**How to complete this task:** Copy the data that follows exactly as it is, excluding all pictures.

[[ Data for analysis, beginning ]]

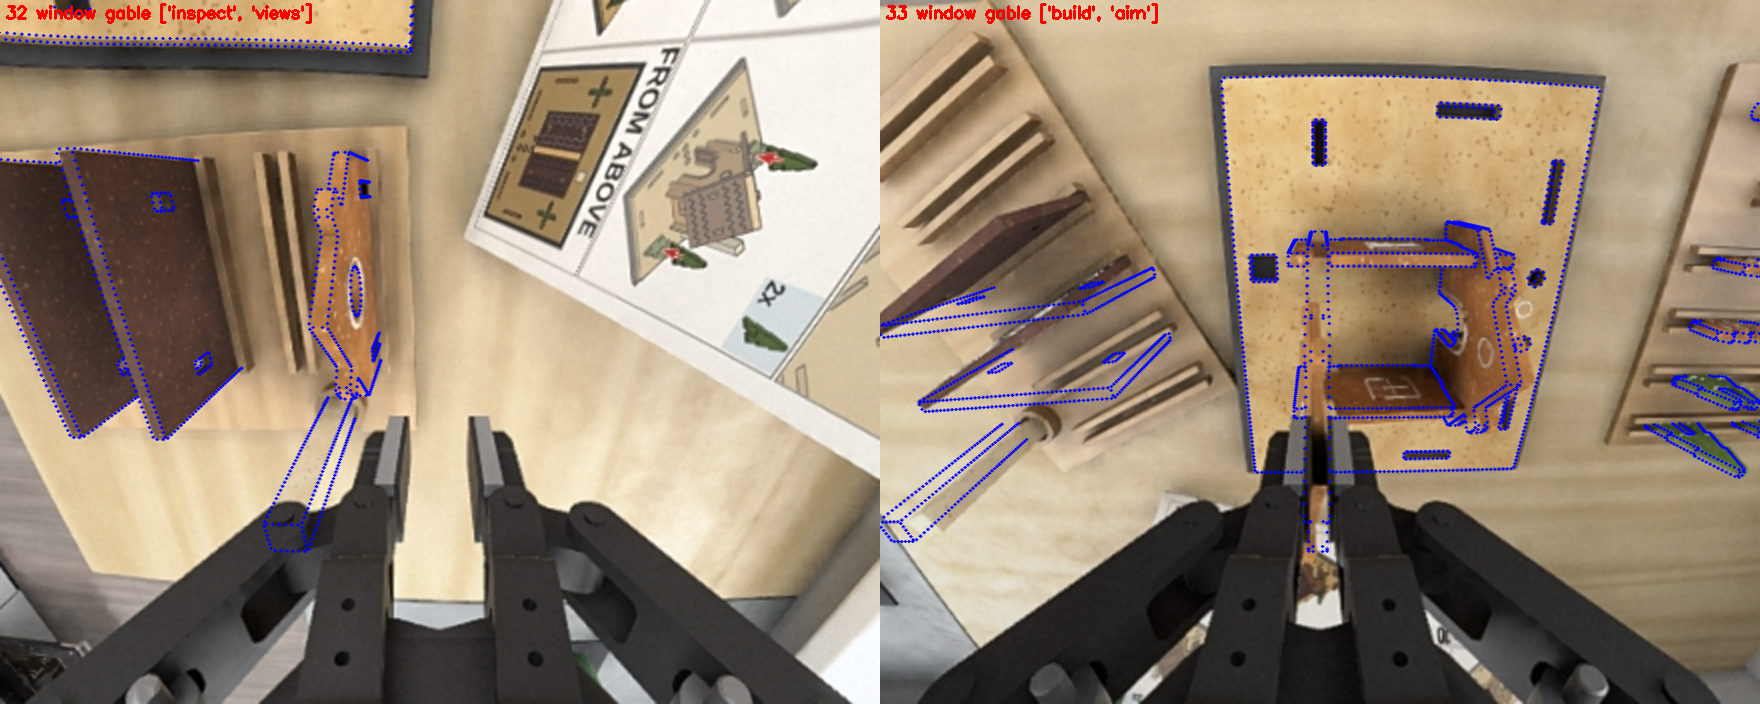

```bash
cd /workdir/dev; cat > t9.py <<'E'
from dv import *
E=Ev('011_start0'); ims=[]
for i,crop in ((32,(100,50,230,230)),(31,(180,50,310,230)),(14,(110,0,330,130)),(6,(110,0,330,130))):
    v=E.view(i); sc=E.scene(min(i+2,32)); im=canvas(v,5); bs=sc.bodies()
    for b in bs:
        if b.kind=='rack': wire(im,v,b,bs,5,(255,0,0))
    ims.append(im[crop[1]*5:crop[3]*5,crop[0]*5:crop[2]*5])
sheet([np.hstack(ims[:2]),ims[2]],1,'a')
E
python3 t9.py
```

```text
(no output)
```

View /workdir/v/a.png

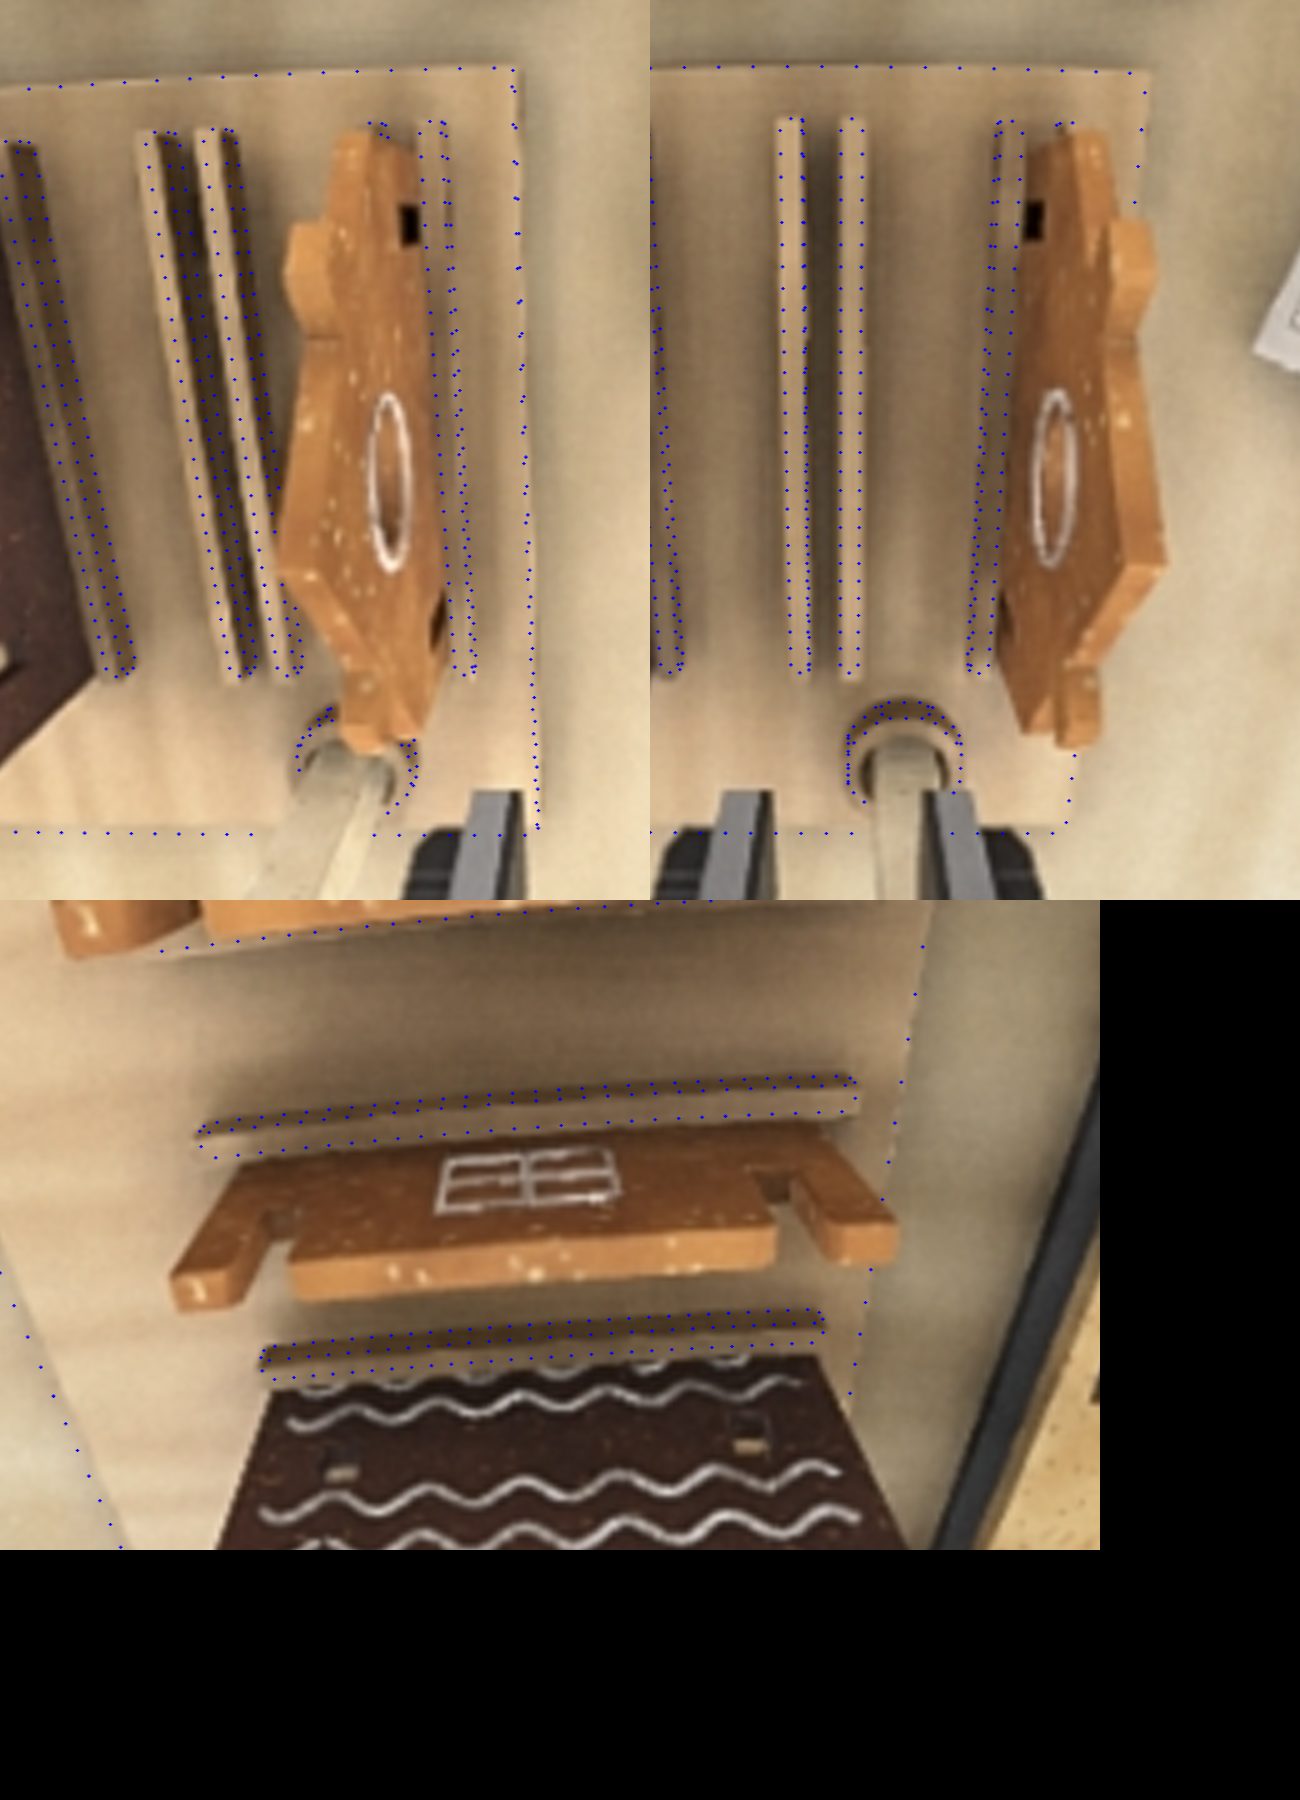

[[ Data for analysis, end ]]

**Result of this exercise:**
```bash
cd /workdir/dev; cat > t9.py <<'E'
from dv import *
E=Ev('011_start0'); ims=[]
for i,crop in ((32,(100,50,230,230)),(31,(180,50,310,230)),(14,(110,0,330,130)),(6,(110,0,330,130))):
    v=E.view(i); sc=E.scene(min(i+2,32)); im=canvas(v,5); bs=sc.bodies()
    for b in bs:
        if b.kind=='rack': wire(im,v,b,bs,5,(255,0,0))
    ims.append(im[crop[1]*5:crop[3]*5,crop[0]*5:crop[2]*5])
sheet([np.hstack(ims[:2]),ims[2]],1,'a')
E
python3 t9.py
```

```text
(no output)
```

View /workdir/v/a.png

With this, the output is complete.